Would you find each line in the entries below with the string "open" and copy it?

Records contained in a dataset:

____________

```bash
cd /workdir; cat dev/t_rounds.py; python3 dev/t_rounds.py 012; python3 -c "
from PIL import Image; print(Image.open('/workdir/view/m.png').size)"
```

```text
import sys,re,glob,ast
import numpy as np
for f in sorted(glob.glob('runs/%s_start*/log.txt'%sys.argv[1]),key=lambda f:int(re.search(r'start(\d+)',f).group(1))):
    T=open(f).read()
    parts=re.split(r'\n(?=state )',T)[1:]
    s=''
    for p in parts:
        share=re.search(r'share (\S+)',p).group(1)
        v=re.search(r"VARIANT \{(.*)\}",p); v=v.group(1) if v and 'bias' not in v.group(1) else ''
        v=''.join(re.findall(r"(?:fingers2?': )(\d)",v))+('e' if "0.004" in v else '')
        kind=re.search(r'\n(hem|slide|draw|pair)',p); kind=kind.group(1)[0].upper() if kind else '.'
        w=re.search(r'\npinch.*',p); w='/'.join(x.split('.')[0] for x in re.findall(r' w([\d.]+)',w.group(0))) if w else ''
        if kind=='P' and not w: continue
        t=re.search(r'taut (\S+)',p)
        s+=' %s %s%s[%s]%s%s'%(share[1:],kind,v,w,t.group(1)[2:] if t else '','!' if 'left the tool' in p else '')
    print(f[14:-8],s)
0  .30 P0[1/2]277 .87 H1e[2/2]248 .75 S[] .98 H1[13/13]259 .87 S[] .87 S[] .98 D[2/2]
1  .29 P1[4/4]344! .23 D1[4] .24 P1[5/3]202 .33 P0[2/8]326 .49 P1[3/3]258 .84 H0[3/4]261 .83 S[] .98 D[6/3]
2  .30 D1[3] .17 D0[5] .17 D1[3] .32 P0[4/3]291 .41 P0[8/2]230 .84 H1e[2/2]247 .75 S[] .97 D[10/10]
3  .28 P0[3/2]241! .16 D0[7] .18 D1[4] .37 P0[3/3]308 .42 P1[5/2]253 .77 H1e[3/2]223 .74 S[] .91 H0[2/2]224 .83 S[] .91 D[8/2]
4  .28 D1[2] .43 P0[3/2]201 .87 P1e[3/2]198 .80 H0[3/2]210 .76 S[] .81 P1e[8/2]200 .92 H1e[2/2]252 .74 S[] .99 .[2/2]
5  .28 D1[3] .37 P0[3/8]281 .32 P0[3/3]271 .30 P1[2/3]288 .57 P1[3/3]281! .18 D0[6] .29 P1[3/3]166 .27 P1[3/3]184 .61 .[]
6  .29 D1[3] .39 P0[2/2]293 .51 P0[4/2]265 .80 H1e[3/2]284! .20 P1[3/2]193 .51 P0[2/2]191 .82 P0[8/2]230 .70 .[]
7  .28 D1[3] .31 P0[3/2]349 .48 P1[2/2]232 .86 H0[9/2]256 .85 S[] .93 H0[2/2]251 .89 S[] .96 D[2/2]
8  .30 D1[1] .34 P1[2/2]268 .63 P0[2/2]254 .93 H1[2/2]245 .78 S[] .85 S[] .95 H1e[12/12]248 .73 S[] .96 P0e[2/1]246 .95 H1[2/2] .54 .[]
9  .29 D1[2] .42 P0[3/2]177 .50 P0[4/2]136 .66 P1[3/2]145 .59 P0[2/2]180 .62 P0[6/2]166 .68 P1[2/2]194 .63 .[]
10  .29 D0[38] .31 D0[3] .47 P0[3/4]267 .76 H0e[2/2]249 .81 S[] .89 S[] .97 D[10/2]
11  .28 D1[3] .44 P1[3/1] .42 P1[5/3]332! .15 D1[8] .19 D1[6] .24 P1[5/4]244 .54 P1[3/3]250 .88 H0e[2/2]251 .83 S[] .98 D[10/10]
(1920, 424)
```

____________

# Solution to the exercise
from PIL import Image; print(Image.open('/workdir/view/m.png').size)"
    T=open(f).read()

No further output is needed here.